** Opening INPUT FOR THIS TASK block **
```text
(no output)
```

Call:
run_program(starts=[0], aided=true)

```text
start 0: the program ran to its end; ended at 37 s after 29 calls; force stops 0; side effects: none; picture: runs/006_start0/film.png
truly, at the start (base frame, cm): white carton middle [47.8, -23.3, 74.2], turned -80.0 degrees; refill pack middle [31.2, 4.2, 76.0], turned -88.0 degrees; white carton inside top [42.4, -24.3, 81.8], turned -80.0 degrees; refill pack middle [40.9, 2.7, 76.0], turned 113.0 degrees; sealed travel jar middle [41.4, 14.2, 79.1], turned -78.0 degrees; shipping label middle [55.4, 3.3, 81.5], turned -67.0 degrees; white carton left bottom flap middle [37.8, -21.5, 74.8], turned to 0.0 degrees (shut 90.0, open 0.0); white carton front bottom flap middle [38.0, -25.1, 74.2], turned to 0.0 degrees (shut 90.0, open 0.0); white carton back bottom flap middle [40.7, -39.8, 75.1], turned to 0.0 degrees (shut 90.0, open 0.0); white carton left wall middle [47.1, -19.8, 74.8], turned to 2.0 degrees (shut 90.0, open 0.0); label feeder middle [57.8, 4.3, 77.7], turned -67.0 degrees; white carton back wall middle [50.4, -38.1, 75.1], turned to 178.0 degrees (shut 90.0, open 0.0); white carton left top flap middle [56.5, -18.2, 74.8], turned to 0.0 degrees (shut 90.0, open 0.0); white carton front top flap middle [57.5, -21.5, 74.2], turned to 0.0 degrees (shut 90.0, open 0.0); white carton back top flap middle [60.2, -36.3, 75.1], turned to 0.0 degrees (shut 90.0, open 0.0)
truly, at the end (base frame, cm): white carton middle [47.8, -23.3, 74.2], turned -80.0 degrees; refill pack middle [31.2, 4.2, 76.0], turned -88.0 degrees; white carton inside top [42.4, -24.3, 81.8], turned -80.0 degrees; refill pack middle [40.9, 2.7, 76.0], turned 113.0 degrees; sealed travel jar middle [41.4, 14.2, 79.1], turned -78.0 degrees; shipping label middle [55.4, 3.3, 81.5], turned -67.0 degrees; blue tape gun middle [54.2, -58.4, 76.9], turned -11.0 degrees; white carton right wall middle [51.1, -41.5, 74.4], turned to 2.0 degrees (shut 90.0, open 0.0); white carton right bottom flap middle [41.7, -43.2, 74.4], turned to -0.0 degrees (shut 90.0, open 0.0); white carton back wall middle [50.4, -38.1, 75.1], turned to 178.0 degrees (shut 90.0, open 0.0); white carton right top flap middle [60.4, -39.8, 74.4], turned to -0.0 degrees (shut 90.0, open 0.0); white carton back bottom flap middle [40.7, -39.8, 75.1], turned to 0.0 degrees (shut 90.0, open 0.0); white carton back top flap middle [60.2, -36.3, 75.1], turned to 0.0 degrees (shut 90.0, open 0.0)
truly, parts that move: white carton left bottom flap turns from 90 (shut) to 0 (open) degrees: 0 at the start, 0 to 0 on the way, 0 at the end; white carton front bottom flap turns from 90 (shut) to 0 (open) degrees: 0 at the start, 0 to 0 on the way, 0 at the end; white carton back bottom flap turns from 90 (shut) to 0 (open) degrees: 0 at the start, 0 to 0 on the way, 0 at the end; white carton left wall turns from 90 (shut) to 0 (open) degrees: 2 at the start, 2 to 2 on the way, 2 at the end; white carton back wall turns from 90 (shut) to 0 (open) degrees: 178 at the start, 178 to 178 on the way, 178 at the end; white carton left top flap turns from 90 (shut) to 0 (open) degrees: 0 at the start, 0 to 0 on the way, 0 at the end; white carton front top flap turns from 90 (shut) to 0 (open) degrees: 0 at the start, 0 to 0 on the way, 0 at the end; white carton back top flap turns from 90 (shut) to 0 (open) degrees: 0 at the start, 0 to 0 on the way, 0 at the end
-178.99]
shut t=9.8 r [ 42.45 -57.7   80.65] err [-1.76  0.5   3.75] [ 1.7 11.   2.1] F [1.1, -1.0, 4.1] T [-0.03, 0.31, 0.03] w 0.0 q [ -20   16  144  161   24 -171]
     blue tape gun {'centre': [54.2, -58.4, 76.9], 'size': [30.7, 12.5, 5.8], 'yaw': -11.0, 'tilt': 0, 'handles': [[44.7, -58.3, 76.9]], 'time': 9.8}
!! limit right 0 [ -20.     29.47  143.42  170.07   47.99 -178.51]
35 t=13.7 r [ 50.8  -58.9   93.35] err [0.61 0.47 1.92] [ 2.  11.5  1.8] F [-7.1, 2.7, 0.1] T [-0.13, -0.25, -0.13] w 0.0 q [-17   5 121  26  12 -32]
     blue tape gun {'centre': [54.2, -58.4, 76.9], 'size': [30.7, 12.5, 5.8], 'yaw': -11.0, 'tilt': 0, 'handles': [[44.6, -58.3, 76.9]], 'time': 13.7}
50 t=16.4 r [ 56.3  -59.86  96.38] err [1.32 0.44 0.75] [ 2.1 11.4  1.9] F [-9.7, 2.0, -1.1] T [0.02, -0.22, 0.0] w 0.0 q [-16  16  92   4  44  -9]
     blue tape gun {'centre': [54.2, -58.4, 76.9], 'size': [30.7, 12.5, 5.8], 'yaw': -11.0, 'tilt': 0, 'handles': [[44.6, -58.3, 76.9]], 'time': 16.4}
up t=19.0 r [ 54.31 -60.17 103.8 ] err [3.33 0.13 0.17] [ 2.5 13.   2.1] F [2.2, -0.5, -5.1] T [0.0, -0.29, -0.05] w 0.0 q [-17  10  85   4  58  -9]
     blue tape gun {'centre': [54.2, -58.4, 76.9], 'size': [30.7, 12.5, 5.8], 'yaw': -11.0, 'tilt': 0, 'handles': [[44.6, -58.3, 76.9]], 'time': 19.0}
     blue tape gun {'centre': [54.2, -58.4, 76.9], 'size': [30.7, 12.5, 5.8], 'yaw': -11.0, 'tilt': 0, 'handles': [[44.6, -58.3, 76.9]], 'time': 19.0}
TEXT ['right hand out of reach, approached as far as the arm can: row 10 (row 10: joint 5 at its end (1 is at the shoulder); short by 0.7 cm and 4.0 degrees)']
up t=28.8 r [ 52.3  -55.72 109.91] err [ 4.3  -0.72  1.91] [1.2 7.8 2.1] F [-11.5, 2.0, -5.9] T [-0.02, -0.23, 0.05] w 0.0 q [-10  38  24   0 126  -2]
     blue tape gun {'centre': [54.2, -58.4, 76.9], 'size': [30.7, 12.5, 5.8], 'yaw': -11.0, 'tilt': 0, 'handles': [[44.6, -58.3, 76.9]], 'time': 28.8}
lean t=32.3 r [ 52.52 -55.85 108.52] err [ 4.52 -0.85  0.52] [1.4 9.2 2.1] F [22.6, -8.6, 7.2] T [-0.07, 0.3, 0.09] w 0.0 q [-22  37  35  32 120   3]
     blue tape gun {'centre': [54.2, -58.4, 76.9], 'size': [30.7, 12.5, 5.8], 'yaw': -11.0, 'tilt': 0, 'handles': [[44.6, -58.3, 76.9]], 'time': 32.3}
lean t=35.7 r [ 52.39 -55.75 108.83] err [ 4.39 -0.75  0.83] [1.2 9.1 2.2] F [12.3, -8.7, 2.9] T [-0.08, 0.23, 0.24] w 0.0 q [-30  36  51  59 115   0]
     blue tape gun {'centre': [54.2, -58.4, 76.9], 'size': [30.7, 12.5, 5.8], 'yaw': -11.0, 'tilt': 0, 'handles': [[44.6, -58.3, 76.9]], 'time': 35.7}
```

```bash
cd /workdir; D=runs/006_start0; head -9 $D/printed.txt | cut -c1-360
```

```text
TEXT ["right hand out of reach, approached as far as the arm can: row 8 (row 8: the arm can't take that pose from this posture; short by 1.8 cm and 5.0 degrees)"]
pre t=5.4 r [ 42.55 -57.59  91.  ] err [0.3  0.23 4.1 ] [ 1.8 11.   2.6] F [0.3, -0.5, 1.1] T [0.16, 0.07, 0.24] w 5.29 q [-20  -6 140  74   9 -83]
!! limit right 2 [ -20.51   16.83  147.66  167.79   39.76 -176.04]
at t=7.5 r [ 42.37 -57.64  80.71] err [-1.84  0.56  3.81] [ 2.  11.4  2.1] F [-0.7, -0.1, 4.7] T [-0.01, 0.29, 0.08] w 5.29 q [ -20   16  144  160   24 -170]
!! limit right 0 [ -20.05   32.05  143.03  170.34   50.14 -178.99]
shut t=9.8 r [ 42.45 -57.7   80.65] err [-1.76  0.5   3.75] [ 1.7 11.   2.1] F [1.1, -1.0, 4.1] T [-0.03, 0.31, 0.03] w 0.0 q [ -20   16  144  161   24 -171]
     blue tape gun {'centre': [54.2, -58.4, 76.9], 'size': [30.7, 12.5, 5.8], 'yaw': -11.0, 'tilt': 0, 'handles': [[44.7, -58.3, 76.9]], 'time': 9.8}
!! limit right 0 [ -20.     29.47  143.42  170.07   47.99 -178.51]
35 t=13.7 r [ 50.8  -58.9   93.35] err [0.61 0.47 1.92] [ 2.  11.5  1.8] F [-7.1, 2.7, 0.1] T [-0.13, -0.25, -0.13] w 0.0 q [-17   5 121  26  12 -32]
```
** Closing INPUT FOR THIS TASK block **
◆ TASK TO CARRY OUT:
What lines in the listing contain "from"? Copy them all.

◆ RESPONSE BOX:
truly, parts that move: white carton left bottom flap turns from 90 (shut) to 0 (open) degrees: 0 at the start, 0 to 0 on the way, 0 at the end; white carton front bottom flap turns from 90 (shut) to 0 (open) degrees: 0 at the start, 0 to 0 on the way, 0 at the end; white carton back bottom flap turns from 90 (shut) to 0 (open) degrees: 0 at the start, 0 to 0 on the way, 0 at the end; white carton left wall turns from 90 (shut) to 0 (open) degrees: 2 at the start, 2 to 2 on the way, 2 at the end; white carton back wall turns from 90 (shut) to 0 (open) degrees: 178 at the start, 178 to 178 on the way, 178 at the end; white carton left top flap turns from 90 (shut) to 0 (open) degrees: 0 at the start, 0 to 0 on the way, 0 at the end; white carton front top flap turns from 90 (shut) to 0 (open) degrees: 0 at the start, 0 to 0 on the way, 0 at the end; white carton back top flap turns from 90 (shut) to 0 (open) degrees: 0 at the start, 0 to 0 on the way, 0 at the end
TEXT ["right hand out of reach, approached as far as the arm can: row 8 (row 8: the arm can't take that pose from this posture; short by 1.8 cm and 5.0 degrees)"]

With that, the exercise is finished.